Beth Ann told me today that when Carl Ray came to see her that night, before he had the accident, he told her that he was moving back to West Virginia. And then he went to see Mr. Furtz in the cemetery. Beth Ann was all upset because she had had a big fight with Carl Ray when he said he was moving. Now she wishes she could take back everything she said. I told her that I was sure Carl Ray knew she didn’t mean it, that she only said those things because she would miss him.

Alex visited Carl Ray in the hospital today, and he took Carl Ray a fishing lure. He told Carl Ray (even though Carl Ray is still unconscious and couldn’t hear him) that he would take him fishing when he woke up.

Sunday, September 2

Carl Ray must like fishing, because he woke up today! You’ve never seen a happier bunch of people in your life than Aunt Radene and Uncle Carl Joe and all my cousins, and my whole family, and the Furtzes and Alex and Beth Ann and all the nurses who have been taking care of Carl Ray.

You know what Carl Ray said when his father asked him how he was feeling? He said, “Don’t rightly know.” Uncle Carl Joe said that that was the most beautiful thing he had ever heard.

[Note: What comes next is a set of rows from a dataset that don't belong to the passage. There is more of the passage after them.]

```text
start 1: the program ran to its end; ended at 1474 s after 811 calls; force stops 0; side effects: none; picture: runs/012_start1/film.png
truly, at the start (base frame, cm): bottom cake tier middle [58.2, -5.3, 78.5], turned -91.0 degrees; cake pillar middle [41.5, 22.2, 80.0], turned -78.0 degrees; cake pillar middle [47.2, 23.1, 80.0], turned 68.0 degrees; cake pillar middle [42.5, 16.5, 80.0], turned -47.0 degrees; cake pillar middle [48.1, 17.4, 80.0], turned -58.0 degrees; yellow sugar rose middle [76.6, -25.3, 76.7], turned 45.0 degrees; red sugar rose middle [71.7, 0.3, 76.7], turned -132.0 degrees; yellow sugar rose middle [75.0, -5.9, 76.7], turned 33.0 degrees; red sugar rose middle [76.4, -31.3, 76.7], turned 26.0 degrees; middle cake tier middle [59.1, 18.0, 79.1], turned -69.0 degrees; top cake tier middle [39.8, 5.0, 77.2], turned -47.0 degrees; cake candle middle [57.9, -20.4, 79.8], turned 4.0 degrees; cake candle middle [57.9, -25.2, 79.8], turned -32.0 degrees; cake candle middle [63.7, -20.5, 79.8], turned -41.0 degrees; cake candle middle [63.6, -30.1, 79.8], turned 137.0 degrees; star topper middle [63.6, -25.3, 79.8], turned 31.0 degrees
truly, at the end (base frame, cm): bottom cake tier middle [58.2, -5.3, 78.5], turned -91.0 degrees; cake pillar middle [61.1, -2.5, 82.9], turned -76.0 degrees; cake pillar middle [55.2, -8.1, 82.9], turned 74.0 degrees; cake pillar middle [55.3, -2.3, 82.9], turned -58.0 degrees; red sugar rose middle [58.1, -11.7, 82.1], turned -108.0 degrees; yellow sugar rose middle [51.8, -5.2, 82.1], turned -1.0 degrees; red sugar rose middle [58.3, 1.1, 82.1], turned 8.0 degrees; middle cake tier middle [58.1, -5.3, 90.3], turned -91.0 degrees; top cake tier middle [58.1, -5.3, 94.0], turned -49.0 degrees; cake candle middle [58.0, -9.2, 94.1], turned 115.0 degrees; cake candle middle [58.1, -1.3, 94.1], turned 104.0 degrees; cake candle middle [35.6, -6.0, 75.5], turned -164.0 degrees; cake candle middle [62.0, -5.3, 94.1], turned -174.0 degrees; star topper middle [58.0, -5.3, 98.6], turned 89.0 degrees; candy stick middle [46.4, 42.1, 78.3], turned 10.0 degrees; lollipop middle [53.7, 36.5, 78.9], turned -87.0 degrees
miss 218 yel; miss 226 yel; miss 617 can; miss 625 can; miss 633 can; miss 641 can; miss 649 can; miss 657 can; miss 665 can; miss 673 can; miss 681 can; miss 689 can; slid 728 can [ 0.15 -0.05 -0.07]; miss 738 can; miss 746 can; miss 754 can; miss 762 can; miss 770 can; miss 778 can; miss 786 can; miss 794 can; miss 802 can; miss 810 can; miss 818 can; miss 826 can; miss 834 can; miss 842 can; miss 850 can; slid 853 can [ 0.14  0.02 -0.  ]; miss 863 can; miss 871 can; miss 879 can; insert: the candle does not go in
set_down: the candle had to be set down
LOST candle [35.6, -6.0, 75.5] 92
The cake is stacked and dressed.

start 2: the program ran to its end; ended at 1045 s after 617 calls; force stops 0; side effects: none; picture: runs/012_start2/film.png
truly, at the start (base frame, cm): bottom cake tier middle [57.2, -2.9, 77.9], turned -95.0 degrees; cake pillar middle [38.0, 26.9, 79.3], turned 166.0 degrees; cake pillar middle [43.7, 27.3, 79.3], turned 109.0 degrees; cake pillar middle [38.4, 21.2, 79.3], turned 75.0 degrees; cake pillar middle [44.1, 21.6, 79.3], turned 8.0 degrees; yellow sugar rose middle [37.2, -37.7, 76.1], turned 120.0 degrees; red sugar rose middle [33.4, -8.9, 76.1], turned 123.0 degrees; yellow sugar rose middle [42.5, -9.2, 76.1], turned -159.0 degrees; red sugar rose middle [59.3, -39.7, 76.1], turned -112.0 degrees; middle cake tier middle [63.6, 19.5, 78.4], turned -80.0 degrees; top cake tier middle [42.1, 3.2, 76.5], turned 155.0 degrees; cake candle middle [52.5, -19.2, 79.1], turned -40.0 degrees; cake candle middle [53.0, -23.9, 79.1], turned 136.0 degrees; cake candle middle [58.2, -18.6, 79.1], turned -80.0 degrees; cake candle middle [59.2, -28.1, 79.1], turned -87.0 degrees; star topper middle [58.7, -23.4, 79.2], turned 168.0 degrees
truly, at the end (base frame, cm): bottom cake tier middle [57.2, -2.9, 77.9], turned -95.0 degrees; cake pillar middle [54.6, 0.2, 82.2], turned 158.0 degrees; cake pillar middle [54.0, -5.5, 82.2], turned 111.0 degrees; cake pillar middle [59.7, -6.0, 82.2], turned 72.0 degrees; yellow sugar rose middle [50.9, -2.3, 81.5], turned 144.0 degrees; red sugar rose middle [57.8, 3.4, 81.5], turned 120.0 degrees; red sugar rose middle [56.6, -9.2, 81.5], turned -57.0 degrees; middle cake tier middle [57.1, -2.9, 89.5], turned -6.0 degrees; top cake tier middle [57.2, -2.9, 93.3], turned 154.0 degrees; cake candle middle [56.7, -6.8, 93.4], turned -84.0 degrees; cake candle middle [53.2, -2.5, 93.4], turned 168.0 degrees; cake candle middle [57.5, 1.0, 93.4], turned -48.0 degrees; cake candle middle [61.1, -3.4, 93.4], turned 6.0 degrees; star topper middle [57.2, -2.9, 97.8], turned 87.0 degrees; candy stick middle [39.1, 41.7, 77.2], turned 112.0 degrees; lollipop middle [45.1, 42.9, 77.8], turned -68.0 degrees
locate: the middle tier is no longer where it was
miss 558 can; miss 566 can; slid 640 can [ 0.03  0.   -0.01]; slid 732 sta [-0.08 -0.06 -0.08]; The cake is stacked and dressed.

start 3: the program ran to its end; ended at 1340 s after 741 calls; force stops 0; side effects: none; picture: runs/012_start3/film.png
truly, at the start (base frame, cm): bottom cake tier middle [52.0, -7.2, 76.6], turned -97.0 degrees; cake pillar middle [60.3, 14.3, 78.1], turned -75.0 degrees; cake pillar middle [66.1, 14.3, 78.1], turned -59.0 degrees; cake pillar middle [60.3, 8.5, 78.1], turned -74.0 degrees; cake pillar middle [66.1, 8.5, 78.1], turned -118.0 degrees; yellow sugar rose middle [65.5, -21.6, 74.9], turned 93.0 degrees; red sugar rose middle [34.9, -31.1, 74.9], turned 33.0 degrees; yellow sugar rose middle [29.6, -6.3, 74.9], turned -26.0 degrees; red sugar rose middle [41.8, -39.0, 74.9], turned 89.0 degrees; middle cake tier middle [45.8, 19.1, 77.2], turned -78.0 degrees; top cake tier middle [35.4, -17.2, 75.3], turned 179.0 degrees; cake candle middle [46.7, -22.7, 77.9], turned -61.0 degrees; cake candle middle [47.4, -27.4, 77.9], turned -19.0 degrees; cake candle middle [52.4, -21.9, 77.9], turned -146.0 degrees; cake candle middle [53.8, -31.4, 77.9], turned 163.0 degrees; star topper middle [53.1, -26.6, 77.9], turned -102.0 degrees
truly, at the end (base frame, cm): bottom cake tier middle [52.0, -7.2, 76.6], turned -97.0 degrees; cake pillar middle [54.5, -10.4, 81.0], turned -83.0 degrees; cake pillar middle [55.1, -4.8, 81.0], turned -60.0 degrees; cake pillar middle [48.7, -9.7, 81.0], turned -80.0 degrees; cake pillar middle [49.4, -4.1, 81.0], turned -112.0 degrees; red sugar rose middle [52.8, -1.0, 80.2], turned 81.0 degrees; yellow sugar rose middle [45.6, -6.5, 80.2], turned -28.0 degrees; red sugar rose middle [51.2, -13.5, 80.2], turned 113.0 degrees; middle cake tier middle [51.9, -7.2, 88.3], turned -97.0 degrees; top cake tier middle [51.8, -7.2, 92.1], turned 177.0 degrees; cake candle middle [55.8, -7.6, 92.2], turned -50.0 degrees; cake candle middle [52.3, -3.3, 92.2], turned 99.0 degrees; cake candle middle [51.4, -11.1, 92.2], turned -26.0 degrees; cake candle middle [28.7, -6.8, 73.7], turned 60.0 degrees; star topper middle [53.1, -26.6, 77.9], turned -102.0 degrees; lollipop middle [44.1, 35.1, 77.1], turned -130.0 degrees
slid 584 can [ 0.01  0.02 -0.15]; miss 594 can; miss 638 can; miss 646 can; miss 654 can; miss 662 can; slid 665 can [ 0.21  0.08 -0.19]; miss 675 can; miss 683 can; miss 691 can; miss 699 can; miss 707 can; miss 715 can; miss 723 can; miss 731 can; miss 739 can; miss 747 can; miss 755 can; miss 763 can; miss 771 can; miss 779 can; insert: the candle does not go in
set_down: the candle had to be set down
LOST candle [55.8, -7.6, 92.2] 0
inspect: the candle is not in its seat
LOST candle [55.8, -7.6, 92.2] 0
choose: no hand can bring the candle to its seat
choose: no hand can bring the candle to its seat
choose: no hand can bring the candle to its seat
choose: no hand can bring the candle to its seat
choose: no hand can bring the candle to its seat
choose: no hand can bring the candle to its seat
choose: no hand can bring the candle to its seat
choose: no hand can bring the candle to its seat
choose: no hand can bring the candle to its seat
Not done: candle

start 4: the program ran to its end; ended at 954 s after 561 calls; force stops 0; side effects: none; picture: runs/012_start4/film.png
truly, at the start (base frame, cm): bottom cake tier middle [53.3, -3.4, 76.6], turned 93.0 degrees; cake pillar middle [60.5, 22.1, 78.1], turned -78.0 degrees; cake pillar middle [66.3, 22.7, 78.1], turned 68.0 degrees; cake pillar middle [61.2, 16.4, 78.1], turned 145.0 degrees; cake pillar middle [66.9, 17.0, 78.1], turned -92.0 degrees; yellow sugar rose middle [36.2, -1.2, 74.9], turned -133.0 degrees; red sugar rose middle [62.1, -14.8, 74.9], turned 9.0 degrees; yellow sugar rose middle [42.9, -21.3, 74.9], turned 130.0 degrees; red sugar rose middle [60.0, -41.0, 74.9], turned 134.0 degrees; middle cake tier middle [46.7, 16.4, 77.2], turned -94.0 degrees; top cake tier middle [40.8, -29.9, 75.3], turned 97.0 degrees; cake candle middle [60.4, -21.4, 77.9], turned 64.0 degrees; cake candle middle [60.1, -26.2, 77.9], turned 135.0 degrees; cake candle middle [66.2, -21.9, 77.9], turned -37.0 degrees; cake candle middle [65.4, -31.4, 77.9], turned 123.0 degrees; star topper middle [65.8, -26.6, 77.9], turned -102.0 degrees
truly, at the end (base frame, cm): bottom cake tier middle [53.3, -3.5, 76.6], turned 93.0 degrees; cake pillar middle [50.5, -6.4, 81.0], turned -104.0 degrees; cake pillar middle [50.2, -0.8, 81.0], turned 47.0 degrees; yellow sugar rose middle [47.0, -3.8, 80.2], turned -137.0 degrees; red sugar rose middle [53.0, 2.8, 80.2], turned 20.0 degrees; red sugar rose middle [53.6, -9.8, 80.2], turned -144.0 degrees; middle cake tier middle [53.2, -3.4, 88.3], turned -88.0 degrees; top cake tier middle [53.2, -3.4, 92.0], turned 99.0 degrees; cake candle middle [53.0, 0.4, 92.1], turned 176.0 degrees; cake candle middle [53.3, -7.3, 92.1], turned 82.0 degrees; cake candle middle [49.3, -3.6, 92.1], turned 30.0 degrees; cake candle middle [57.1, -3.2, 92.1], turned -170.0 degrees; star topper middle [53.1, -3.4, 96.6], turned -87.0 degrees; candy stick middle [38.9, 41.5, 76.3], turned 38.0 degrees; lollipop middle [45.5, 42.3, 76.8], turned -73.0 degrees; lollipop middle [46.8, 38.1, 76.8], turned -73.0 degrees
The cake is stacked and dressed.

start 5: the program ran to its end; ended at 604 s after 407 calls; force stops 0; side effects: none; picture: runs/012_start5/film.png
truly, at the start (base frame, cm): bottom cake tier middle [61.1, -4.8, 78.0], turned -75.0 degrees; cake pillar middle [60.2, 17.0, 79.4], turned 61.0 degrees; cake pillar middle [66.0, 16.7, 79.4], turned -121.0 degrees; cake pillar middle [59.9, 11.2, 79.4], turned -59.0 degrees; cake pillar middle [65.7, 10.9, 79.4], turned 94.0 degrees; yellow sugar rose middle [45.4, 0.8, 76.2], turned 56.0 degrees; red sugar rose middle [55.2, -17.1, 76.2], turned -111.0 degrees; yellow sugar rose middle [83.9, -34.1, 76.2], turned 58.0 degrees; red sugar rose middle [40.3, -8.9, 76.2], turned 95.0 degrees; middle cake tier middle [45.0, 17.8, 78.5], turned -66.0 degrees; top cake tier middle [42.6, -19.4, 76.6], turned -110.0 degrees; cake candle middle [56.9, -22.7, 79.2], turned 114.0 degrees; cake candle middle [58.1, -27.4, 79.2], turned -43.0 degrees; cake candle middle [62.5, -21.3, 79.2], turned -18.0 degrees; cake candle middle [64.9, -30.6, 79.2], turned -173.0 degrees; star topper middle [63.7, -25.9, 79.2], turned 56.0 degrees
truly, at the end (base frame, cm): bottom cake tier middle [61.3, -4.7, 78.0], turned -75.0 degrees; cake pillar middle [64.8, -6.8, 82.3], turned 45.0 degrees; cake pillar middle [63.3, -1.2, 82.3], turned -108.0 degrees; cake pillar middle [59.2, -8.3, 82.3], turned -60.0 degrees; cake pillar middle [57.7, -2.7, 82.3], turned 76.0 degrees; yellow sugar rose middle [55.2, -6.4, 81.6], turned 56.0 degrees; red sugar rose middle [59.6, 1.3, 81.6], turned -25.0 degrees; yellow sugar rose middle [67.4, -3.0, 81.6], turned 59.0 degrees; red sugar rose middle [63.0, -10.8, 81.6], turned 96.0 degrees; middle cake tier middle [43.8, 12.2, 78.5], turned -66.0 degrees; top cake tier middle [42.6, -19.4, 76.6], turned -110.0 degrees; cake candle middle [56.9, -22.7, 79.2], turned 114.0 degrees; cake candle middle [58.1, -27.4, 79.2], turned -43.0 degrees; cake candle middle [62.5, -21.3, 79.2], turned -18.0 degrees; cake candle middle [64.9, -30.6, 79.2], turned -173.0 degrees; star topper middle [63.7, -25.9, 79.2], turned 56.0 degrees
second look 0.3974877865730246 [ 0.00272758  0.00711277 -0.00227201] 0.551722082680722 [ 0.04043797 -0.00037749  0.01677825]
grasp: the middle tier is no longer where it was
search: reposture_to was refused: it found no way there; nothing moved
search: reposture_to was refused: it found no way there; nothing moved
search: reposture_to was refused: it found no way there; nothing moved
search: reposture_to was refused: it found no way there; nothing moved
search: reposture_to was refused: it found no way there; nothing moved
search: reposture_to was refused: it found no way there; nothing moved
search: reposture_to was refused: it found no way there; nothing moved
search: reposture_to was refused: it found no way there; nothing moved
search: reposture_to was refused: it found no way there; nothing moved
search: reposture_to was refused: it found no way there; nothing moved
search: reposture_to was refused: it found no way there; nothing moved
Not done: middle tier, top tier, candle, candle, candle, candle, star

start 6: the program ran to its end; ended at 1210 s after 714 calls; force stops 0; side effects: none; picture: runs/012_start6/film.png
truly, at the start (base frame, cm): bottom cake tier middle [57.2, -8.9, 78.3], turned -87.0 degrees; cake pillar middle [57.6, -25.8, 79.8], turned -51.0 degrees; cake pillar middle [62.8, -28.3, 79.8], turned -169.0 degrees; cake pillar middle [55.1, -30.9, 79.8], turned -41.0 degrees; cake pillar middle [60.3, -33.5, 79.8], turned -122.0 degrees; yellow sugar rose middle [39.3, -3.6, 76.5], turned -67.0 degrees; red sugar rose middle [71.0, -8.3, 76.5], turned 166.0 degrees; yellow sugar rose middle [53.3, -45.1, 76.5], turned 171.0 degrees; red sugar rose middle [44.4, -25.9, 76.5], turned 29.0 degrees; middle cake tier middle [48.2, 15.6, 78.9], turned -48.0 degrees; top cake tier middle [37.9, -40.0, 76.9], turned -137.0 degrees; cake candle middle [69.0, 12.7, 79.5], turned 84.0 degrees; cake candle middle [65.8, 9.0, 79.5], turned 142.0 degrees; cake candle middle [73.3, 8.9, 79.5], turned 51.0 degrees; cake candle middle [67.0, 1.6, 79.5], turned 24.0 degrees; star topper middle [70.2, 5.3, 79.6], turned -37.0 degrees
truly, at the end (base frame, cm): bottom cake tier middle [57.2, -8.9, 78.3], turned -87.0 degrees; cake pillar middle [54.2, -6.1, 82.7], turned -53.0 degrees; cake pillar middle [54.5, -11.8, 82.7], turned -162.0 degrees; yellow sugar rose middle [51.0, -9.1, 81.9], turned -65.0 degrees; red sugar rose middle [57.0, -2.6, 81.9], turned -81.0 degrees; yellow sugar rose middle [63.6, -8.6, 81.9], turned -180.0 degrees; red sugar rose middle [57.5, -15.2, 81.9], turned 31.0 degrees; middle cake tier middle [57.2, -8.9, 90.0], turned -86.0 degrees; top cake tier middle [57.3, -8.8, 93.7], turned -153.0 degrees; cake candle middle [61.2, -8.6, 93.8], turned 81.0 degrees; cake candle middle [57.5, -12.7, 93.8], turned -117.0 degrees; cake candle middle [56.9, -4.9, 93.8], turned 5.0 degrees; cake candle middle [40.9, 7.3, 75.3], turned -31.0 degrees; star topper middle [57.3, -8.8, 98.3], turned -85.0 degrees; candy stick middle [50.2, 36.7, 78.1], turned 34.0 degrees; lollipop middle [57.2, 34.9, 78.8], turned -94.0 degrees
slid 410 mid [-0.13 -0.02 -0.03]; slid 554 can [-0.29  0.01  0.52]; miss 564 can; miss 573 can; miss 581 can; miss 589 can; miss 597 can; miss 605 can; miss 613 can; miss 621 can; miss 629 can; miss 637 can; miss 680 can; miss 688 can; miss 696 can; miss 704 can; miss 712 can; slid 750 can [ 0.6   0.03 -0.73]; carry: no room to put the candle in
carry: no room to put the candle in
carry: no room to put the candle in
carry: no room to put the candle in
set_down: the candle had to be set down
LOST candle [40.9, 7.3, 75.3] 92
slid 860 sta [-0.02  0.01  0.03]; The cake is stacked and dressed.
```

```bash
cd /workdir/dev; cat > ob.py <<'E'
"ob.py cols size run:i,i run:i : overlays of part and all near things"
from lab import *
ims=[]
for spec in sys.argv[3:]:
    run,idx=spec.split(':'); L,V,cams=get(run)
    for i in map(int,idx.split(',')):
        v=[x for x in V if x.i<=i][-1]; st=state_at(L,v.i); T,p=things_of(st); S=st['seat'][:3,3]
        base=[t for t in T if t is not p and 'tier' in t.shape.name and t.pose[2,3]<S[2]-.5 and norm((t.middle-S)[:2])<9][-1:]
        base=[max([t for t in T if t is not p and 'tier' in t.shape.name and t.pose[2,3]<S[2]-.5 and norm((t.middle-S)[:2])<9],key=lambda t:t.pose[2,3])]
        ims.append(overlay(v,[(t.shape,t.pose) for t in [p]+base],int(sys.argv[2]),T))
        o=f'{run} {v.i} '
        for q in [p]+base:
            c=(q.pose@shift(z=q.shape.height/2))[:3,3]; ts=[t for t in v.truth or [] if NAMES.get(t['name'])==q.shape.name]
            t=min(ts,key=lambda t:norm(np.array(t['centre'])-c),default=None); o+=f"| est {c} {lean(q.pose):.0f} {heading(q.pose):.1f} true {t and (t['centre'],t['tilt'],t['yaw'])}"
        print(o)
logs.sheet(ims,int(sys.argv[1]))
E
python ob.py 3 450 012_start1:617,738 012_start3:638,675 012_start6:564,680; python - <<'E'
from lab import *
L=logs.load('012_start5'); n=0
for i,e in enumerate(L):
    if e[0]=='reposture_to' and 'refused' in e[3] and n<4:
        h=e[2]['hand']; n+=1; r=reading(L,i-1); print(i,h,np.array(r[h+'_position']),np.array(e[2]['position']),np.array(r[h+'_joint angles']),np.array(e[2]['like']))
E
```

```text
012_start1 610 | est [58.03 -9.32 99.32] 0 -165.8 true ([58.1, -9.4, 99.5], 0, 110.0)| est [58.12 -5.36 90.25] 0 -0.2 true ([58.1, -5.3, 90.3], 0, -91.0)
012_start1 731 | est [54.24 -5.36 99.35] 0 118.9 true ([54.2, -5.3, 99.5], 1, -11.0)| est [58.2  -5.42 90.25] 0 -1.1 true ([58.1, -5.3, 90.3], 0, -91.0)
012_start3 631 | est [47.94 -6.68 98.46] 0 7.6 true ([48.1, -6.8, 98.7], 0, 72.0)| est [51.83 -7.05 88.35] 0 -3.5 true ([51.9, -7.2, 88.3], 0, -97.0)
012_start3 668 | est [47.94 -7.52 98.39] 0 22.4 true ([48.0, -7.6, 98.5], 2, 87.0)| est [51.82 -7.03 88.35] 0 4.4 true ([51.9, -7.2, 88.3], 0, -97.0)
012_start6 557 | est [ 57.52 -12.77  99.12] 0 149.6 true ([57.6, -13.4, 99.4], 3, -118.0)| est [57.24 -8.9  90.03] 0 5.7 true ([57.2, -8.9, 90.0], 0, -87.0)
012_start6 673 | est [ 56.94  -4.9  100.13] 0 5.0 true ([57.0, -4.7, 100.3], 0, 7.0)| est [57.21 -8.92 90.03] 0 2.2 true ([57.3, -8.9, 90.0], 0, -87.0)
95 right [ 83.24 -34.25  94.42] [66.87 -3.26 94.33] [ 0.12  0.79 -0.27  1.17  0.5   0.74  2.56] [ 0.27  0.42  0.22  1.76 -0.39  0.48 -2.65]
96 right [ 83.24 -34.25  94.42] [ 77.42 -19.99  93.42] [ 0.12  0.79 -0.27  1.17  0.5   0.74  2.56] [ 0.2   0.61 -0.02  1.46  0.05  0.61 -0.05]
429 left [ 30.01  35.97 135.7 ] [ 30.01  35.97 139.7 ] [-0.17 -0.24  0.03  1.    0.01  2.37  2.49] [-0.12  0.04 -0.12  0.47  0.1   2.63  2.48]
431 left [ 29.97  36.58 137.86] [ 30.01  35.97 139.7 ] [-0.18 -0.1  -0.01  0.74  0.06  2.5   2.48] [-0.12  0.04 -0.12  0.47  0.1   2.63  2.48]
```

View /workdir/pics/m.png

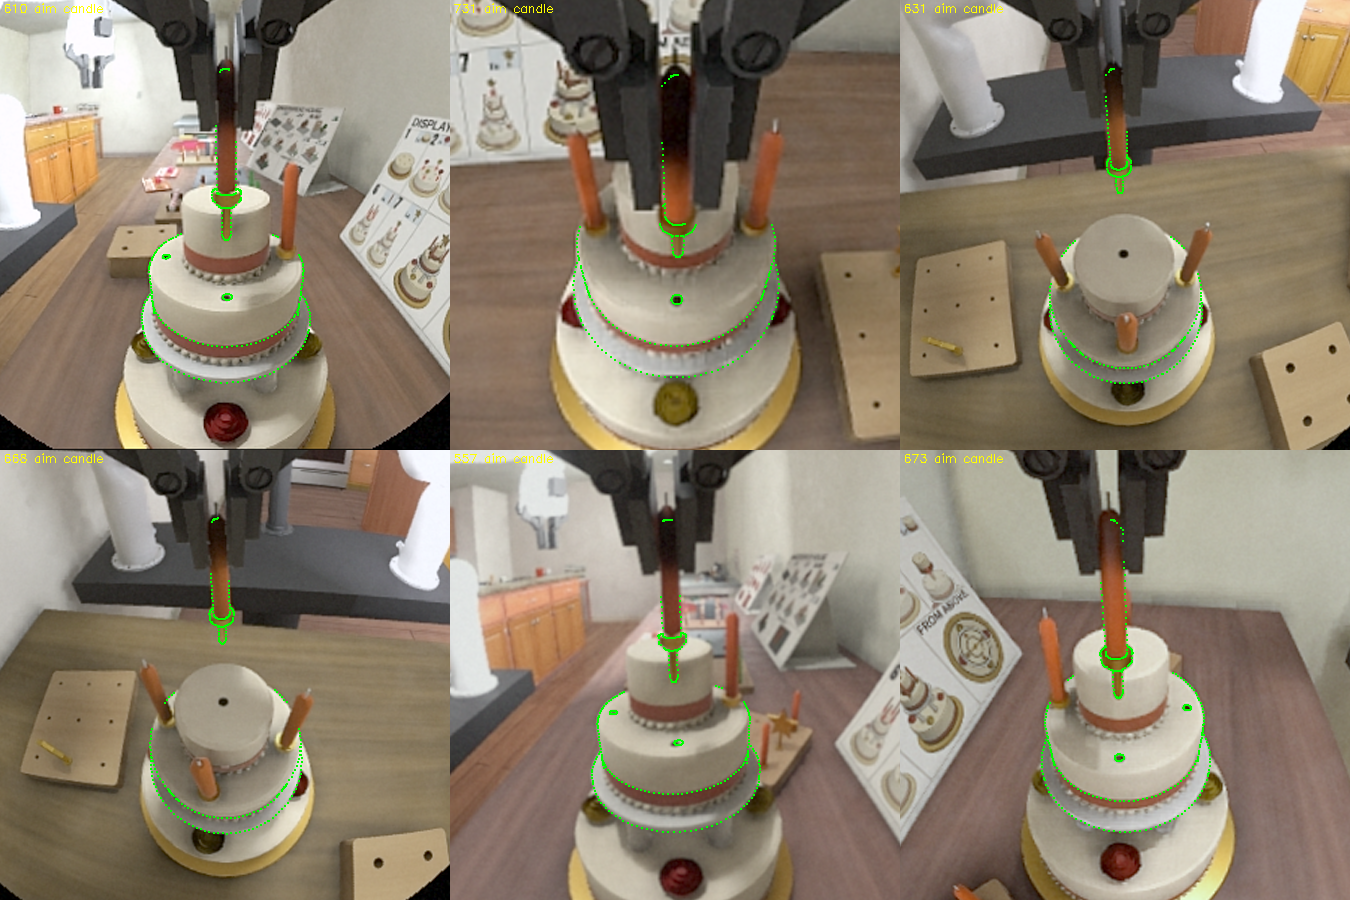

Athene has just swooped down and anointed Carl Ray and saved him from being thrashed around in the sea. What a relief!

What a terrific day!

Monday, September 3

Carl Ray is smiling all over the place now, getting better every minute. Uncle Carl Joe still sits by his bed all day long, watching Carl Ray and talking to him.

I was allowed to visit Carl Ray for five minutes today, and I gave him the note that I had put on his dresser, the one about him being okay. He pointed to the bedpan and said, “Do you think I could borrow your socks for the pee pot?” Carl Ray’s getting a sense of humor. His wheel of fortune is spinning around to the top again.